I don't know given $n \in \Bbb N$,what element in the domain should I take to give $n$. Can someone help me, please?

Answer 1

Hint: Since we're taking the ceiling of $\frac{n}{3}$, it makes sense to consider the three cases $n=3k+1$, $n=3k+2$, and $n=3k+3$.

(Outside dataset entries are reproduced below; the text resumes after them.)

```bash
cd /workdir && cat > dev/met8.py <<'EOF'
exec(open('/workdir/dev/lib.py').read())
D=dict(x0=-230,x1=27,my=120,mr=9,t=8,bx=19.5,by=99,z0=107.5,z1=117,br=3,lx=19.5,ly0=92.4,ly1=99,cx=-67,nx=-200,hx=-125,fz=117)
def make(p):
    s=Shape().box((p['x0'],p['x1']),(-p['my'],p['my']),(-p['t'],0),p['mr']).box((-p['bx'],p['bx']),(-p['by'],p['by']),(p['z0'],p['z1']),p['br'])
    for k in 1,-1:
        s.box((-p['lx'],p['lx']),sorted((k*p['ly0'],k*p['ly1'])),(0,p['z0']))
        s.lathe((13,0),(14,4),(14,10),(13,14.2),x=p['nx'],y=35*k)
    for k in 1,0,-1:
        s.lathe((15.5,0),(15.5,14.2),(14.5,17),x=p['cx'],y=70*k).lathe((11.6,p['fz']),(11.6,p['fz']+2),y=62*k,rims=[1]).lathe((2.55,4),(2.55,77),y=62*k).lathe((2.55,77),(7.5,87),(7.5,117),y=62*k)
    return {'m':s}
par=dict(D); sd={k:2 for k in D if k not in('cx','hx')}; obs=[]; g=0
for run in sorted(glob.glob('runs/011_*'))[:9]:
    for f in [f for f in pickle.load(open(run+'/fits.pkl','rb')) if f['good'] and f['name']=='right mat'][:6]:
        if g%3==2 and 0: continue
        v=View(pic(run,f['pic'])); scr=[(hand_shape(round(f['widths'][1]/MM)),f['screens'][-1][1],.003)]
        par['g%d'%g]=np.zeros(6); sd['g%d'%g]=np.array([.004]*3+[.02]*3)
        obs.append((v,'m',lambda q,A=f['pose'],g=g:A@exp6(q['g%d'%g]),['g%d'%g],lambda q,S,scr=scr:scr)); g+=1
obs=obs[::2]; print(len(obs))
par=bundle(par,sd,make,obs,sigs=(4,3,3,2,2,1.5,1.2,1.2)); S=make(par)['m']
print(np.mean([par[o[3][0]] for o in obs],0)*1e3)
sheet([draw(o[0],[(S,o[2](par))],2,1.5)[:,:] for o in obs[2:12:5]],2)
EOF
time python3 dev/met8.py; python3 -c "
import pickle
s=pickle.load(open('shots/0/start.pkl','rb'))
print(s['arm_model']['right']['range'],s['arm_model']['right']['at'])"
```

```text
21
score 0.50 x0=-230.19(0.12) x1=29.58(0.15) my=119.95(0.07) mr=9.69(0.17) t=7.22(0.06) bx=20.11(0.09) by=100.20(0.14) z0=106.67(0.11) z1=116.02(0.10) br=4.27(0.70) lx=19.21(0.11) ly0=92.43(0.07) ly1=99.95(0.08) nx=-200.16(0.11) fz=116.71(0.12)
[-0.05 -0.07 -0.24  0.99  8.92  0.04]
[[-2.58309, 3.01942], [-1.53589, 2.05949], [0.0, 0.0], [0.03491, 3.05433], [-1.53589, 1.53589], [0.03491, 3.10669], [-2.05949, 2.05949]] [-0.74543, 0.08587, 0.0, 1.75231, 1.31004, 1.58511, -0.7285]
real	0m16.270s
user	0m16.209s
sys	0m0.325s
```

• Suppose that $n=3k+1$. Then $$f(n)=6\left\lceil\frac{3k+1}{3}\right\rceil-(3k+1)-2=6\left\lceil k+\frac{1}{3}\right\rceil-3k-3=6(k+1)-3k-3=3k+3.$$

• Suppose that $n=3k+2$. Then $$f(n)=6\left\lceil\frac{3k+2}{3}\right\rceil-(3k+2)-2=6\left\lceil k+\frac{2}{3}\right\rceil-3k-4=6(k+1)-3k-4=3k+2.$$

• Suppose that $n=3k+3$. Then $$f(n)=6\left\lceil\frac{3k+3}{3}\right\rceil-(3k+3)-2=6\left\lceil k+1\right\rceil-3k-5=6(k+1)-3k-5=3k+1.$$

• Therefore, $f$ takes $\{3k+1,3k+2,3k+3\}$ to itself (although not in the same order). Can you use this to prove surjectivity?

Answer 2

Since $f(1)=3, f(2)=2, f(3)=1, f(n+3)=f(n)+3$ the statement is evident.

Answer 3

Because $\lceil \frac{n}{3} \rceil \geq \frac{n}{3}$, $6 \lceil \frac{n}{3} \rceil \geq 2n$. $-n-2$ is obviously always less than $2n$ when $n > 2$, and it is also less when $n = 1$ and $n = 2$ (I plugged in and checked).

Because of this, you know that the subtraction $2n - (n + 2)$ always has a natural number result when $n$ is a natural number.